Researchers at the University of Shanghai have created a storage device with DVD-like dimensions but a huge 1.6 petabits of data. With data density 4,000 times that of Blu-Ray, it can hold a century’s worth of movies. This device could be help transform data storage and minimize the size of data centers.  

Fingerprint detection is a technique used to collect evidence at a crime scene, but the harsh chemicals are bad for the environment, people and even the evidence itself. A new technique for lifting fingerprints using water-soluble sprays inspired by jellyfish was developed by scientists from University of Bath and Shanghai Normal University. These dyes glow under blue light, offering safer, faster, and more effective detection.

Humans have a deep relationship with music, with all cultures having one form of the art. KAIST researchers wanted to understand the how music is processed by our brains. The team created artificial neurons to mimic human auditory cortex and then stimulated them with different sounds. Some of the fake neurons responded to musical sounds more than non-musical sounds.
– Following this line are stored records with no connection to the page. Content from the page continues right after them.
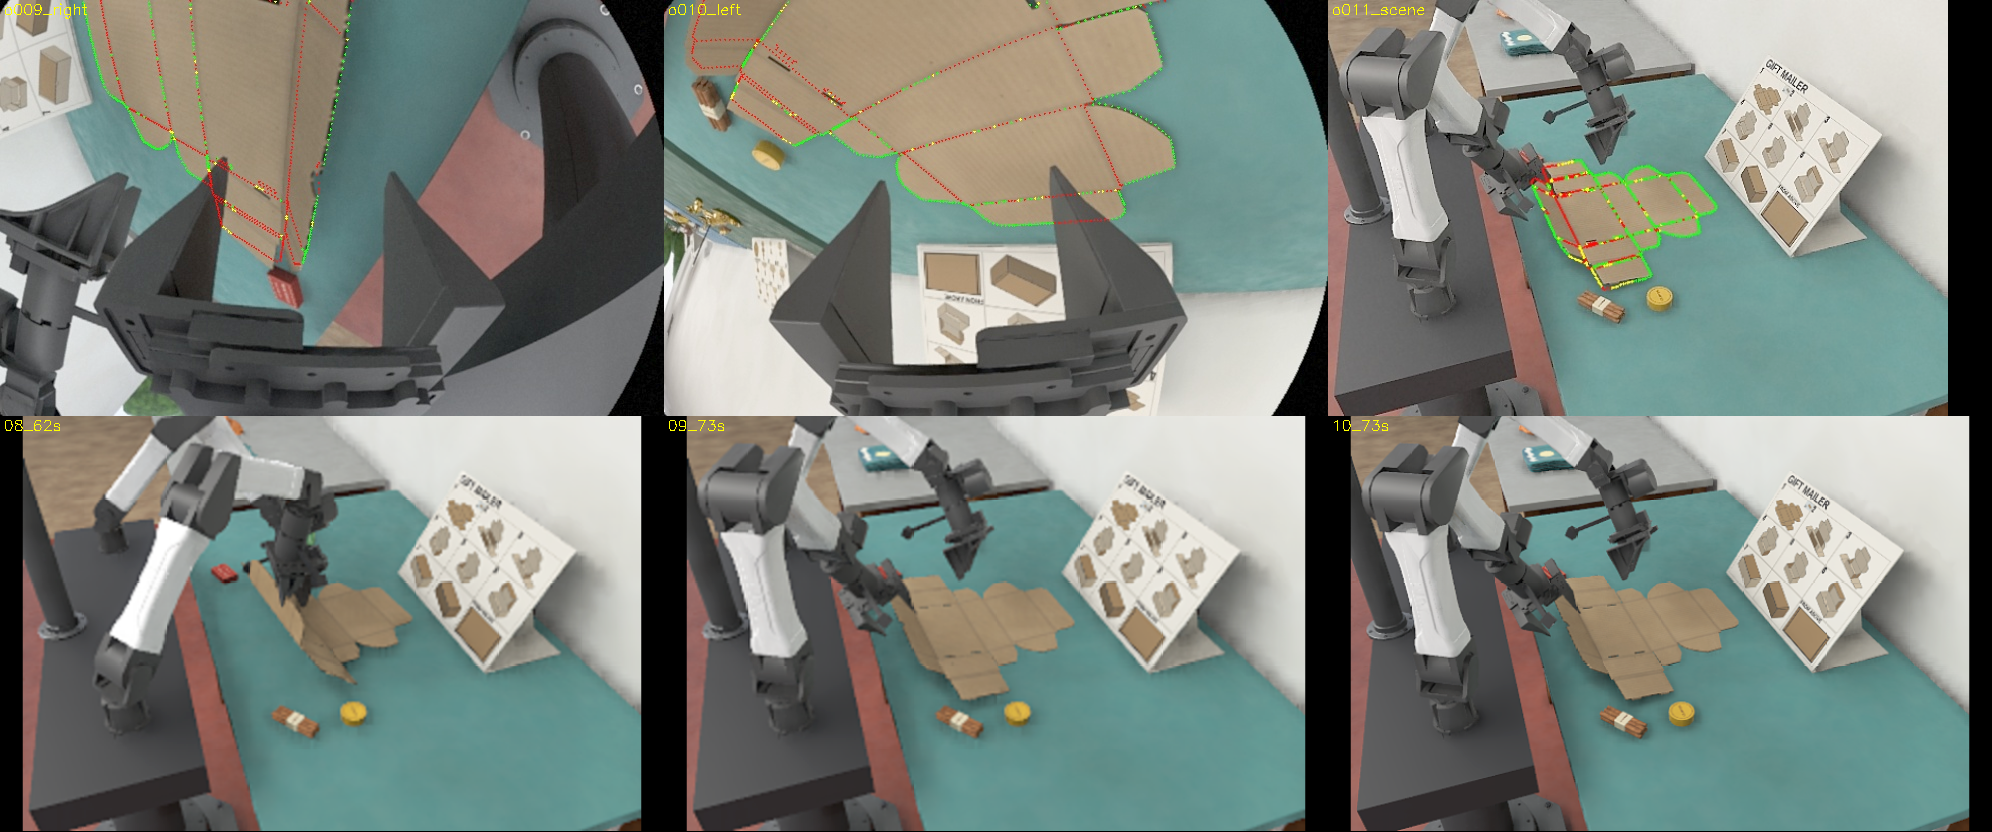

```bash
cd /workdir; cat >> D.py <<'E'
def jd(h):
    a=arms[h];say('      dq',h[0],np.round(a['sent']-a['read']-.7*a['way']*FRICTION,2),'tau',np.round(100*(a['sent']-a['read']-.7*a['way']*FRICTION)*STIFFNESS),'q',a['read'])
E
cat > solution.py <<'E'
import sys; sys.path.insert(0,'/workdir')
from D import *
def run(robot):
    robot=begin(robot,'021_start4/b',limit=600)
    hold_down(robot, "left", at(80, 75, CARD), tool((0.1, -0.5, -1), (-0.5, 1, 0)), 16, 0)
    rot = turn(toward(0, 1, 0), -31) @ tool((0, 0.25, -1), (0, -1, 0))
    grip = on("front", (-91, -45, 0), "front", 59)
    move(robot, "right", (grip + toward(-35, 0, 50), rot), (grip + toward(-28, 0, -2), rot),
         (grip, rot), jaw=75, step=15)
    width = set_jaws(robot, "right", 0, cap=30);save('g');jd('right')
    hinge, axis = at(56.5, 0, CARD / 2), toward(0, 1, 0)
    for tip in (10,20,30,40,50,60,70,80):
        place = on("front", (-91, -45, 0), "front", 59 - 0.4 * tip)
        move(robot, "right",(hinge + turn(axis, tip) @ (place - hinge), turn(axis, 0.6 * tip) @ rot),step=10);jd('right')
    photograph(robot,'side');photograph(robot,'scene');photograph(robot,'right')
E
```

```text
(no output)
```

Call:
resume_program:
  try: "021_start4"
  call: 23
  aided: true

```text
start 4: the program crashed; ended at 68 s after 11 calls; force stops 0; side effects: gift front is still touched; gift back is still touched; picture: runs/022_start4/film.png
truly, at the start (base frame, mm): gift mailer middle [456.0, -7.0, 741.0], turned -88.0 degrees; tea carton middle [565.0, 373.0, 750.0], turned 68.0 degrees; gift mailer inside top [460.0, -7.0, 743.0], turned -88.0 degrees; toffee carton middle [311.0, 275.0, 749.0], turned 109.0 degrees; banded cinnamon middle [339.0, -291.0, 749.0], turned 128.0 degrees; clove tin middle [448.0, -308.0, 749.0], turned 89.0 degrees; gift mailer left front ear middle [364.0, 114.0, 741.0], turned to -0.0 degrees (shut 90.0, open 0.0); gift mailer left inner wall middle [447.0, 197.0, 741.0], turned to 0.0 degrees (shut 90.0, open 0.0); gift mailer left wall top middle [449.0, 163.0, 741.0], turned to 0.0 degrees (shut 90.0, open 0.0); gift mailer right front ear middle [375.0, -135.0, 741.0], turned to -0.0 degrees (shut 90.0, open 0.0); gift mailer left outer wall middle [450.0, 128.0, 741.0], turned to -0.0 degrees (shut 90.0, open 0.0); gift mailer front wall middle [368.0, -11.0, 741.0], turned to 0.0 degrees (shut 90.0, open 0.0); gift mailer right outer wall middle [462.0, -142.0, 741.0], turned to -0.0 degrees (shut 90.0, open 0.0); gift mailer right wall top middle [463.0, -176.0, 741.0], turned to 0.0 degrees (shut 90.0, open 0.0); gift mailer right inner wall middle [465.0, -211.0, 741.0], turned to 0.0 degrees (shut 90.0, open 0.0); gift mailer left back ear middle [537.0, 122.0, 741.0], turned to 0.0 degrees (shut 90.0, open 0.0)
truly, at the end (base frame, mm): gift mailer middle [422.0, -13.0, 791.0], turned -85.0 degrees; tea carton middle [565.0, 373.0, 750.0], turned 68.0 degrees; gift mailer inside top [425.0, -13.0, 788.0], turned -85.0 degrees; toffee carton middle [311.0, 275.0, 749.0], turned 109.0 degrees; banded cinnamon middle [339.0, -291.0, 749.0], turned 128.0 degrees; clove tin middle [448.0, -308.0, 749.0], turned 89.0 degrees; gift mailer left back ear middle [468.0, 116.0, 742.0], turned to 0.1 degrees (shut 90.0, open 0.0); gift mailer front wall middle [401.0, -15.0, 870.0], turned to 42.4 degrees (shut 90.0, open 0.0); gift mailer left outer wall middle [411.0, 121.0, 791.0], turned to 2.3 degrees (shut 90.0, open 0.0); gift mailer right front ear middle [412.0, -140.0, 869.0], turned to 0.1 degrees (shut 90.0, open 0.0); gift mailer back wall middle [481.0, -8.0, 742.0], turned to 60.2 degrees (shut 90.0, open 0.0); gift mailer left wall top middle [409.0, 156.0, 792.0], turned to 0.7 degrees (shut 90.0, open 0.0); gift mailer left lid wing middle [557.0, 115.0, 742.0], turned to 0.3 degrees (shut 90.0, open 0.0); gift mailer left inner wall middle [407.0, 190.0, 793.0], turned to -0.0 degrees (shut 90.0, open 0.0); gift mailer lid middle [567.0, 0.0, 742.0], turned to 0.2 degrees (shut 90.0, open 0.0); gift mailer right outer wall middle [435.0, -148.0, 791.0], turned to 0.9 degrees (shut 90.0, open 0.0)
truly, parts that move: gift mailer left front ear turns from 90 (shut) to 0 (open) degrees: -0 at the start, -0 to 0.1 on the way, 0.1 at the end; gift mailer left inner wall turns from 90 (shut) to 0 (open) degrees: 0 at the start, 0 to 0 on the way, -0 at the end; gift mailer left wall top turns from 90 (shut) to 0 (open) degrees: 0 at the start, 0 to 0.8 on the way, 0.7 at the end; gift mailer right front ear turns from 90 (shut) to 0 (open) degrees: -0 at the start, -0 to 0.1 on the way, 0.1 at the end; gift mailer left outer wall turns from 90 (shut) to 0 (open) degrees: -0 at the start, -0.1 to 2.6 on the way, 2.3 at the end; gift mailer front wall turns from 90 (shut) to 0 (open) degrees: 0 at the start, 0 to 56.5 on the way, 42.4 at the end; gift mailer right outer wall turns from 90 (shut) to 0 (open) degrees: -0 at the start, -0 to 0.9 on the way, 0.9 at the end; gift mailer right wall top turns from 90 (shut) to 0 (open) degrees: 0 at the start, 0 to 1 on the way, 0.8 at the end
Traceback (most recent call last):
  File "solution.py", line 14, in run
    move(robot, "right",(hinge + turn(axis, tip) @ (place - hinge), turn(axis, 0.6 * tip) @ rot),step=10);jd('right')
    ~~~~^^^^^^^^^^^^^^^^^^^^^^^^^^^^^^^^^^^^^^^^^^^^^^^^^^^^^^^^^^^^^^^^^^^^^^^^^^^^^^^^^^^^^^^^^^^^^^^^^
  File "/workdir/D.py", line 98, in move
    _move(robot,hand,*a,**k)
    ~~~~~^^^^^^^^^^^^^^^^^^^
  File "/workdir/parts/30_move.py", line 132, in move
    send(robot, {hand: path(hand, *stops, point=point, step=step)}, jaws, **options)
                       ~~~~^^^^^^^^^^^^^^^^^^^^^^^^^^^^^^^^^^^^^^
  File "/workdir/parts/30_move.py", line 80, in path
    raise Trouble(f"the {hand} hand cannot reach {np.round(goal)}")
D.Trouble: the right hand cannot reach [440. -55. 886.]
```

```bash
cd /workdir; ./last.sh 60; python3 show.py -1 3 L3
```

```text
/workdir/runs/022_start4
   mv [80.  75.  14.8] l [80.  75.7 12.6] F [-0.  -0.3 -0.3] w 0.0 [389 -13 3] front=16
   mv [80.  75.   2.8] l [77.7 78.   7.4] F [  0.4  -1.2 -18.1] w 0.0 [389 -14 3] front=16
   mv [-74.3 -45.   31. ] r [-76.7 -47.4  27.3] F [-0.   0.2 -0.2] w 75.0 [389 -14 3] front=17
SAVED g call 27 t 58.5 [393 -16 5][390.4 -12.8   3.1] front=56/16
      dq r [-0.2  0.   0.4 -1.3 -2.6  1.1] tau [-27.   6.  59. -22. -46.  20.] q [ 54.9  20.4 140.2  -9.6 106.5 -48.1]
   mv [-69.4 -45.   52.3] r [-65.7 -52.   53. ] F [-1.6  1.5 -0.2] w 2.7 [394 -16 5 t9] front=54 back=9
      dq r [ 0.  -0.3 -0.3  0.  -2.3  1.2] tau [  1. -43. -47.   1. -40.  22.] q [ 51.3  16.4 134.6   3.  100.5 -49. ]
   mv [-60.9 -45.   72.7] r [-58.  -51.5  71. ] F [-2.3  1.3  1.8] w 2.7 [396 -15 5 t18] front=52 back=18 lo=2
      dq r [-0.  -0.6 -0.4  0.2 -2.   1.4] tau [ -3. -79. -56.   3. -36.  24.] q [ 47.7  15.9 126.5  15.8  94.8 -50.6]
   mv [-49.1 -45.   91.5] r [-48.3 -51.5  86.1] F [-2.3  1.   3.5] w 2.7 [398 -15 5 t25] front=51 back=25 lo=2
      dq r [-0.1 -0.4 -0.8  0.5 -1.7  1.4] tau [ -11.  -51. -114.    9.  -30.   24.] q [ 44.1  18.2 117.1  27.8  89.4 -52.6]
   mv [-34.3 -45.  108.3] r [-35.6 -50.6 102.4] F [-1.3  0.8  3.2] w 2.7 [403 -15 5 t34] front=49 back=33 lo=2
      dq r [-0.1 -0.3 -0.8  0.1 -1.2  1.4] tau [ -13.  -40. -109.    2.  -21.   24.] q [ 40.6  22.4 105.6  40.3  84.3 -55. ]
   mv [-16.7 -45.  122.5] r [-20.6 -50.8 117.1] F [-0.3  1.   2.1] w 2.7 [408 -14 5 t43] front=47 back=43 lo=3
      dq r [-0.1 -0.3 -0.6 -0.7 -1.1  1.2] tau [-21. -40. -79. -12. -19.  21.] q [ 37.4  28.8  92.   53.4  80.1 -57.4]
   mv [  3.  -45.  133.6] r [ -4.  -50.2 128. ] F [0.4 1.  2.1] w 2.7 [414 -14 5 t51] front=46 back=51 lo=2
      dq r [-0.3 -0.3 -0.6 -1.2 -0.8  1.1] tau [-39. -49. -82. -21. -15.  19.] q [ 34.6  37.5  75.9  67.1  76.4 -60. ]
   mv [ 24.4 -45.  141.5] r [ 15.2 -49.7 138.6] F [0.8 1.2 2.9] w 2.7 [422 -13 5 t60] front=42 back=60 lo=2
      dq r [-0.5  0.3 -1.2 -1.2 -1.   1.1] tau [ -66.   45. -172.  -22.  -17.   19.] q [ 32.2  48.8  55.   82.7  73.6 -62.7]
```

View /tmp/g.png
A Chinese-led team featuring the Huazhong University of Science and Technology, the University of Science and Technology of China, and the University of Auckland, developed an efficient and durable electrolysis system that could take us a step further towards a carbon neutral future. The system takes CO2 and transforms it into formic acid, a useful chemical, by using a solution and a catalyst. The team say that old parts of batteries can be used in this system, also promoting battery recycling.